2  Types of sketches

Visual representations capture the nuances of the ideas, designs or even expressions of the thinker. In the context of this post, they can be classified into three types.

First type of representations includes ‘work in progress’ sketches, that represent evolving thoughts at different stages to support the flow of creative ideas and images. They are intermediate representations of some potential real world objects or images. We referred to them as thinking sketches. They are not drawn for the viewers, but to support creator’s messy thought process and drive the thoughts forward. So, they afford considerable freedom in the way they are and can be executed. This post is only about the thinking sketches.

Second type of visual representations include those sketches which eventually become the final outcome of creator’s action.
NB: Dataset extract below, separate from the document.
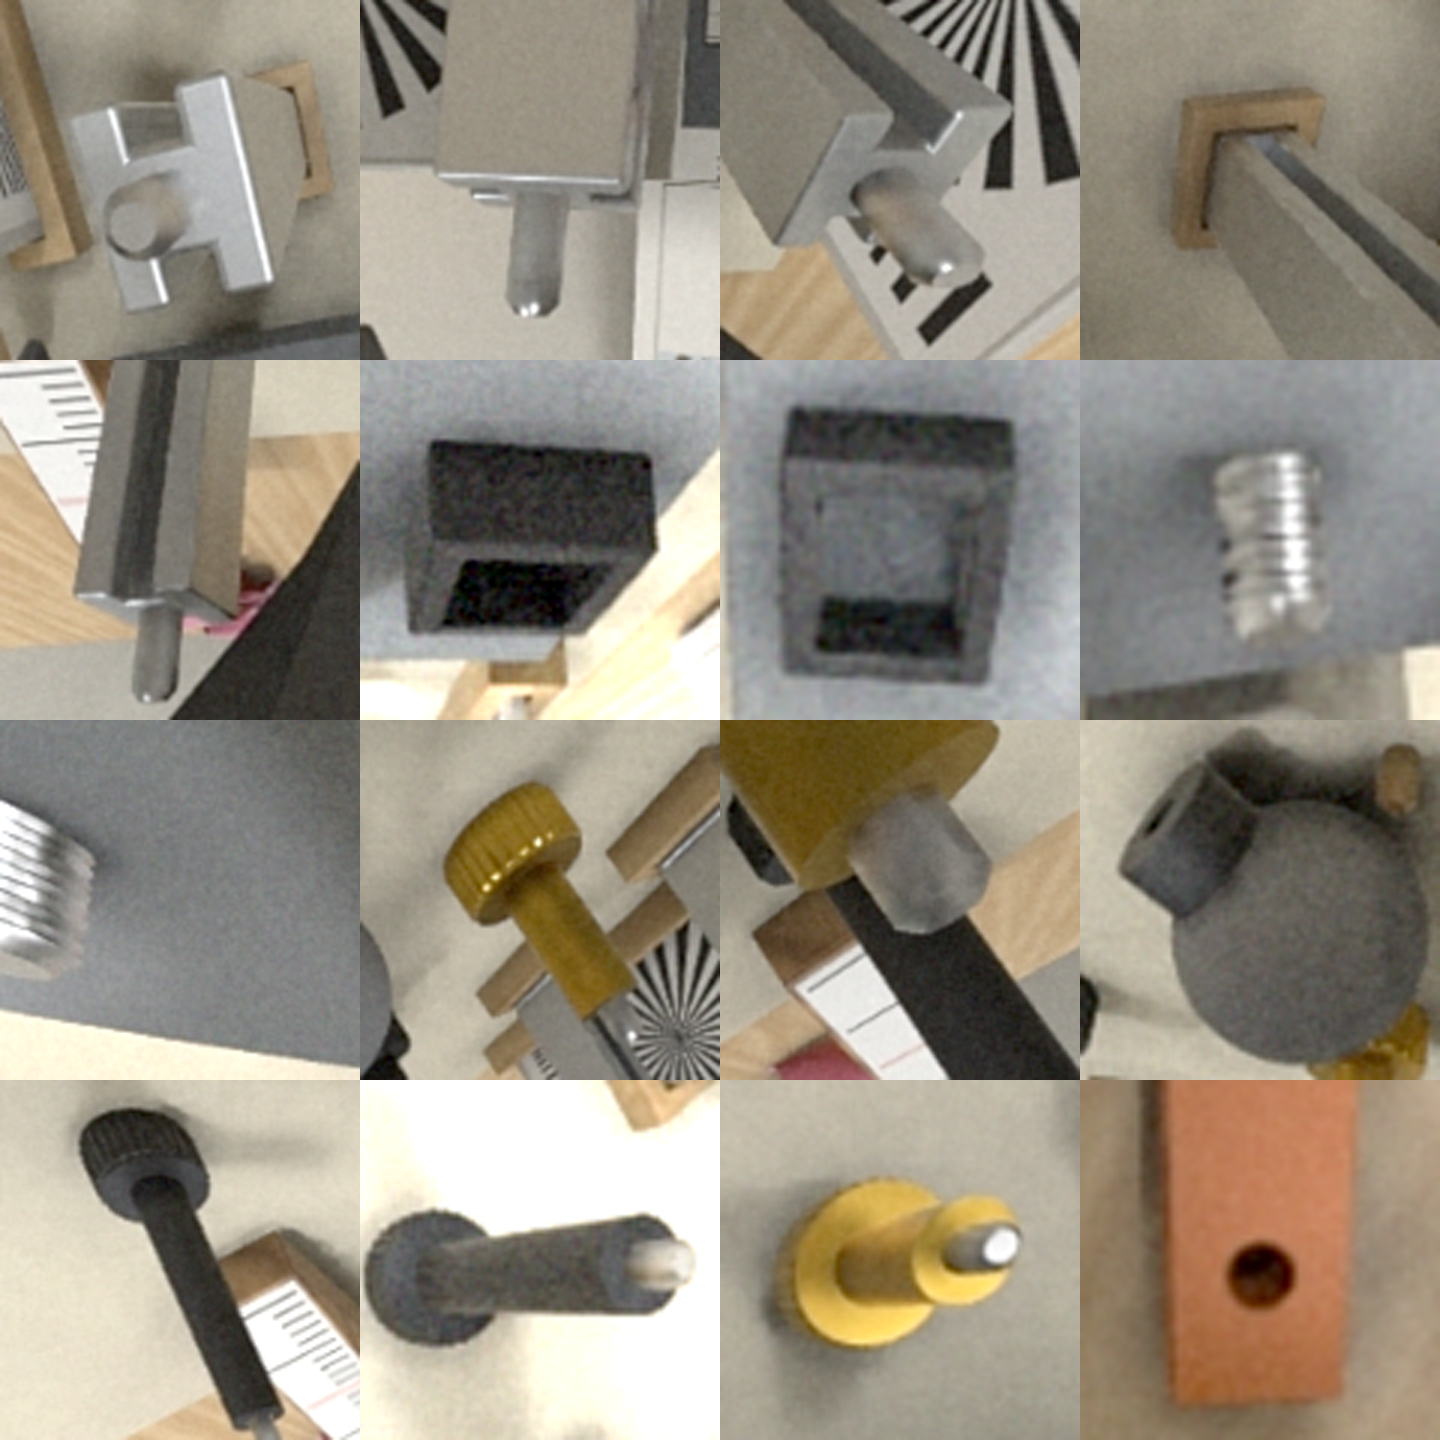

Paintings, posters, book covers, photographs, animation characters, caricatures and scenes, are to be viewed and appreciated as end products, either as originals or as reproductions. In semiotic terms, they contain intentionally built signs of what they are meant to represent.

These representations are created with intensity, love and care. In art and design, they involve conscious efforts to add value to the creation. In photographing the objects care is taken in framing the contents, creating background props, arranging lighting and selecting lens. In cartoons and caricatures exaggeration is not uncommon to focus on characteristic features of the object.

Adding value is even more critical in commissioned works like buildings and products. This type of representations are likely to be used to communicate ideas of what designer has in mind to the clients or the teams, mainly to persuade them to accept the proposal. These are most often impressively rendered drawings that vary from photo-realistic presentations to somewhat stylized, often little exaggerated sketches. You tend to make an ordinary object or a building appear dramatic by choice of angle, light position and rendering.

Mixing the two types can be problematic. There is this tendency to apply the techniques used in the second type of sketching to embellish the thought sketches. It can be completely counter productive, if so much time is spend on making them look pretty.

For record, there is a third type too, which is a combination of both. There purpose is to get someone else to work further on them or construct them in 3D later. They use codes that are shared by the team who will later use these representations. So, it may be orthographic, correctly drawn exploded views or perspectives. They have to be more accurate than pretty.

3   This is also true in writing. Most people make drafts and read and refine them further. Perhaps this may be true in music.

4   McKim R. H., (1972) Experiences in visual thinking. Brooks/Cole

5  Athavankar U., (1999) Gestures, mental imagery and spatial reasoning. Preprints of the International Conference on Visual and Spatial Reasoning, MIT, Cambridge, June 15-17

6  With limited time and cognitive resource at hand, it does not make sense to redraw the entire idea with small modification. The traditional practice of using overlays of tracing papers to draw only the modified parts of the idea on the next tracing saved time, efforts and thus spared cognitive resource. Now of course the digital equivalents are in vogue.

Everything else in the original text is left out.